Its signatories, including China, Iran, Angola and Venezuela, said countries suffering from foreign interference, colonialism, slavery, oppression, unilateral sanctions “and other internationally wrongful acts, also deserve the right for remedy, reparation and justice, which should be addressed through sound legal processes.”
The Palestinians sent a letter to all countries late Monday saying they did not join the statement.
Canada’s U.N. Ambassador Robert Rae shot back that the resolution makes no mention of forcibly seizing assets or destroying the powers of sovereign states, and said Russia is only making the allegations because it doesn’t want to admit the resolution’s call for an international register to document evidence of damage, loss and injury.
“The assembly is not being asked to perform a function as a judge or jury,” he said. And Russian claims that “this is some systematic, Western plot to steal the assets of sovereign states — It’s just complete balderdash. It’s nonsense, and we have to have the courage to say it.”
Russia’s veto power in the 15-member Security Council has blocked the U.N.’s most powerful body from taking any action since President Vladimir Putin ordered the invasion. But there are no vetoes in the General Assembly, which previously adopted four resolutions criticizing Russia’s invasion.
Unlike Security Council resolutions, General Assembly resolutions are not legally binding, but they do reflect world opinion and have demonstrated widespread opposition to Russia’s military action.
The resolution adopted Monday was sponsored by Canada, Guatemala, Netherlands and Ukraine and co-sponsored by dozens of others.
It reaffirms the General Assembly’s commitment to Ukraine’s “sovereignty, independence, unity and territorial integrity” and reiterates its demand for Russia to immediately “cease its use of force against Ukraine” and withdraw all its forces from Ukrainian territory.
It also expresses “grave concern at the loss of life, civilian displacement, destruction of infrastructure and natural resources, loss of public and private property, and economic calamity caused by the Russian Federation’s aggression against Ukraine.”
The resolution recalls that Article 14 of the U.N. Charter authorizes the General Assembly to “recommend measures for the peaceful adjustment of any situation … which it deems likely to impair the general welfare of friendly relations among nations” including violations of the Charter.
Soon after Russia’s invasion, the General Assembly adopted its first resolution on March 2 demanding an immediate Russian cease-fire, withdrawal of all its troops and protection for all civilians by a vote of 141-5 with 35 abstentions.
On March 24, the assembly voted 140-5 with 38 abstentions on a resolution blaming Russia for Ukraine’s humanitarian crisis and urging an immediate cease-fire and protection for millions of civilians and the homes, schools and hospitals critical to their survival.
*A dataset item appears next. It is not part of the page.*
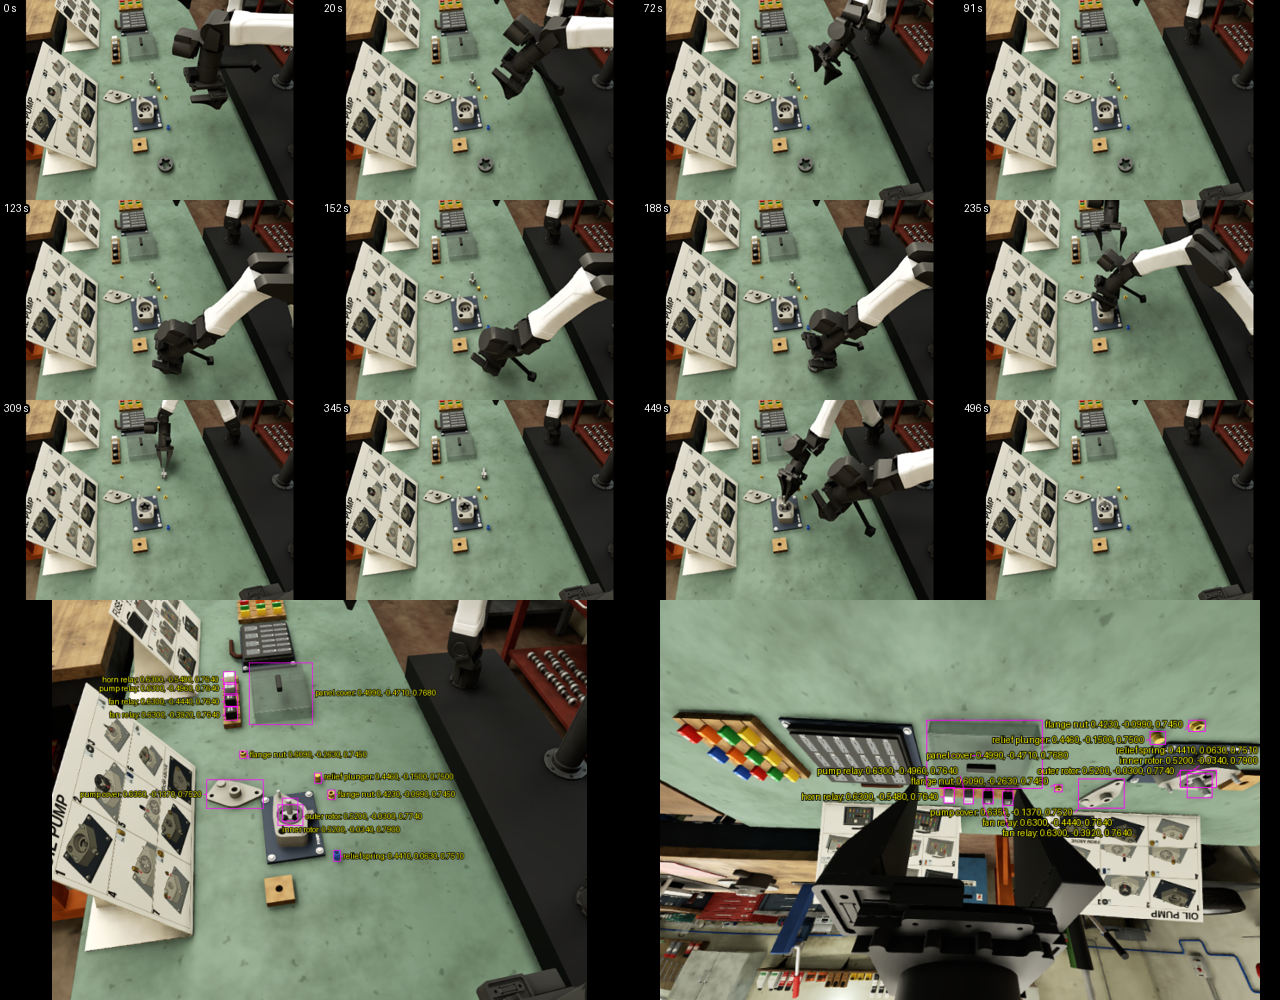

Monday’s vote was close to the lowest vote for a Ukraine resolution: The assembly voted 93-24 with 58 abstentions on April 7 to suspend Russia from the U.N.’s Geneva-based Human Rights Council over allegations Russian soldiers in Ukraine engaged in rights violations that the United States and Ukraine have called war crimes.
The assembly voted overwhelmingly by its highest margin — 143-5 with 35 abstentions — on Oct. 12 to condemn Russia’s “attempted illegal annexation” of four Ukrainian regions and demand its immediate reversal.